Si l’on croit dur comme fer à la tentative de réinsertion des sauvageons par Ivan, on comprend vite que ce même Ivan n’est pas blanc comme l’agneau qui enlève le péché du monde. Lui aussi a sa part d’ombre. À vouloir tout pardonner, il entraîne l’impardonnable, ou comment faire le mal quand on laisse autrui faire ce qu’il appelle le bien… Le Bien d’Ivan est en fait aveuglement pur et simple. Ce pasteur en sandales au sourire avenant est un esprit moyennement sain dans un corps transparent. Les corbeaux mangent les pommes, il n’hésite pas à les exterminer : ils entravent sa volonté. La violence se soigne par la violence, un peu comme le traitement que l’on fait subir à Malcolm McDowell dans Orange mécanique, et le mal par le mal. Il y a de la graine d’autocrate de la religion dans ce personnage. Ni fanatique protestant ni excessivement autoritaire, c’est dans la pratique du Bien que la bât blesse. Ivan le dit lui-même : « Si nous suivions notre raison, le monde serait un endroit bien sombre. »

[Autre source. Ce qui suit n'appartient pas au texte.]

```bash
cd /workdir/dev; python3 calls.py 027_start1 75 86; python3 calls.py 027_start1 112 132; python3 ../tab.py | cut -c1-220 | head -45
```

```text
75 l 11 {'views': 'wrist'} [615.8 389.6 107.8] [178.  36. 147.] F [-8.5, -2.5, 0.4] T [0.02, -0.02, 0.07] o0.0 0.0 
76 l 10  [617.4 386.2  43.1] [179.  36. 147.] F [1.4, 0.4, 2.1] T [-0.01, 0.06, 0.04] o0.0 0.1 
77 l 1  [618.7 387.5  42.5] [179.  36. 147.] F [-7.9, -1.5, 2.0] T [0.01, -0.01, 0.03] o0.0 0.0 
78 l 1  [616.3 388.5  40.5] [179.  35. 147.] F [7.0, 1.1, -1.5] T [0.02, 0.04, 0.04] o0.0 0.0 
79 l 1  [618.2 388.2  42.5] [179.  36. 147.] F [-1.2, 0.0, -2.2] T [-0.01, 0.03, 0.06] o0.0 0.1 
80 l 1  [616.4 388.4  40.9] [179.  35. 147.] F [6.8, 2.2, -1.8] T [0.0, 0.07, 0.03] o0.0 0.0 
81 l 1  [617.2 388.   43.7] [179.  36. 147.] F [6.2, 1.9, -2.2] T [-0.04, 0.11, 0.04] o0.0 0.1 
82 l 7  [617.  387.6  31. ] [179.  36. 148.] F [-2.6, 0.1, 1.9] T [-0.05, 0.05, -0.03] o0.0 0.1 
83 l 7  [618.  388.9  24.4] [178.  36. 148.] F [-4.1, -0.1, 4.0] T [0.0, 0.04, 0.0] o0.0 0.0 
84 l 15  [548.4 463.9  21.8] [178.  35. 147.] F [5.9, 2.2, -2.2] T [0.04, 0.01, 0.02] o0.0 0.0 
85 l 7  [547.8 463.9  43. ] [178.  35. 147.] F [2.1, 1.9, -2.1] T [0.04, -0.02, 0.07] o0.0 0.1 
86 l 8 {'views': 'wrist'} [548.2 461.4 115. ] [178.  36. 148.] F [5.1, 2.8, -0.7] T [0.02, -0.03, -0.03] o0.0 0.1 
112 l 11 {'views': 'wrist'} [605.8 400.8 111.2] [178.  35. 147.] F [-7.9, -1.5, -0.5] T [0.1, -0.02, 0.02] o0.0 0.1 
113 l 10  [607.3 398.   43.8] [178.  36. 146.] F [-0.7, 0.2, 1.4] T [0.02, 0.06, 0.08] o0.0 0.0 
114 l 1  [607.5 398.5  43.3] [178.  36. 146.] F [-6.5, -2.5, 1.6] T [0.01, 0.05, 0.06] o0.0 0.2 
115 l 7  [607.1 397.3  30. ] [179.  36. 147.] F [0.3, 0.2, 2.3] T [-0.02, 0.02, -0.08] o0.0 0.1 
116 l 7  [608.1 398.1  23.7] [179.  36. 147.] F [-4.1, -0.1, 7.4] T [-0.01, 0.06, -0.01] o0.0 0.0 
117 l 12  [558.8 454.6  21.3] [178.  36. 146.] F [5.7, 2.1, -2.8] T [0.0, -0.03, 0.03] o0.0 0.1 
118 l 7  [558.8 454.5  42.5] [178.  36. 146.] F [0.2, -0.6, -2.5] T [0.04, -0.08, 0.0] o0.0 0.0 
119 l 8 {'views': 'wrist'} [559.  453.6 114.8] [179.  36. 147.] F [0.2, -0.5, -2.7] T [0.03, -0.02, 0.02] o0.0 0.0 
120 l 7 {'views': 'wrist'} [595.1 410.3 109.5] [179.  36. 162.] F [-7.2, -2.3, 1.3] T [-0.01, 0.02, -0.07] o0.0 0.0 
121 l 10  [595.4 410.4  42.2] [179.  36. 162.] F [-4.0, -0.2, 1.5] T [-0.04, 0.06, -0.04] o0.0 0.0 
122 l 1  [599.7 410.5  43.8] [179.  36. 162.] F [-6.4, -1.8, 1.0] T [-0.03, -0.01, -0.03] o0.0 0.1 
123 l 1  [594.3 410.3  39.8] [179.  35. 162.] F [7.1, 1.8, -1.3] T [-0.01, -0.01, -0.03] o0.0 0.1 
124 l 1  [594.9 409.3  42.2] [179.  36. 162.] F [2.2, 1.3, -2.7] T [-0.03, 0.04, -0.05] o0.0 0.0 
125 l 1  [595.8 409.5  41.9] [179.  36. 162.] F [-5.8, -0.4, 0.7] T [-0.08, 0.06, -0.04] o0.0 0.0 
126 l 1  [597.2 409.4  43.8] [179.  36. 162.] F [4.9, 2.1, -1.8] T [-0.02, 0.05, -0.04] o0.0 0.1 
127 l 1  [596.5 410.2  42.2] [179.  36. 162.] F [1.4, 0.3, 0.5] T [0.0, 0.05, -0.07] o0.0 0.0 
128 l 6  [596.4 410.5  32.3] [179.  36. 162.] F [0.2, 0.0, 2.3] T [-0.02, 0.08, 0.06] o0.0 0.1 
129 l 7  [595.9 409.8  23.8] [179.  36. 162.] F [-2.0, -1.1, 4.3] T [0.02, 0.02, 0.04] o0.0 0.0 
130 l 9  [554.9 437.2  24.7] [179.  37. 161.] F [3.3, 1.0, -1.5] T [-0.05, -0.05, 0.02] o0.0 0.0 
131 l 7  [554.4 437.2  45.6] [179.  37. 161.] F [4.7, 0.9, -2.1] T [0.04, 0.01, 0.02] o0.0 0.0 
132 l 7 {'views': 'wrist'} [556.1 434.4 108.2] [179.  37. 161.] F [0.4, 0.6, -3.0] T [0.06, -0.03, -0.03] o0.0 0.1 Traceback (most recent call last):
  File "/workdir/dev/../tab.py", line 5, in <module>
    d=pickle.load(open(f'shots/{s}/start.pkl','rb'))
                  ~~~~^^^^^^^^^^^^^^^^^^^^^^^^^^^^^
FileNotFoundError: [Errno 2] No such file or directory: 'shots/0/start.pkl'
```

Ivan est justement une personne déraisonnable, avec une conviction (l’existence éternelle du Bien) et une absence de sens commun, ce Bien ne pouvant être l’aboutissement d’une explosion de Mal. La réussite principale du film est de ne jamais tomber dans le didactique ou l’abscons : le parti pris de décalage, risqué sur une heure et demie, convainc pendant presque toute la durée d’Adam’s Apples si l’on exclut l’explication, aux deux tiers du film, des malheurs d’Ivan qui auraient gagné à rester dans la même veine ironique. Car l’autre force de l’œuvre de Jensen est qu’elle ne réside pas dans la répétition ou le développement d’un message, ni dans la démonstration d’un fait : ce n’est pas tellement la violence, bien présente, qui est choquante, mais ce qu’elle signifie, et les interrogations qu’elle entraîne.
Adam’s Apples est une farce métaphorique sur l’impossibilité de la distinction entre Bien et Mal, sur l’illusion totale d’un Bien ou d’un Mal absolu sans réelle rédemption finale et autres coquetteries morales. Et pourtant les brebis égarées restent au bercail. Et pourtant le ciel redevient bleu. Dans un paysage à la Turner, Adam’s Apples joue de pirouettes intellectuelles et esthétiques pour surprendre, pour faire rire (jaune), pour envelopper d’une amoralité énergique un film qui ne fait jamais l’erreur de tomber dans le mysticisme.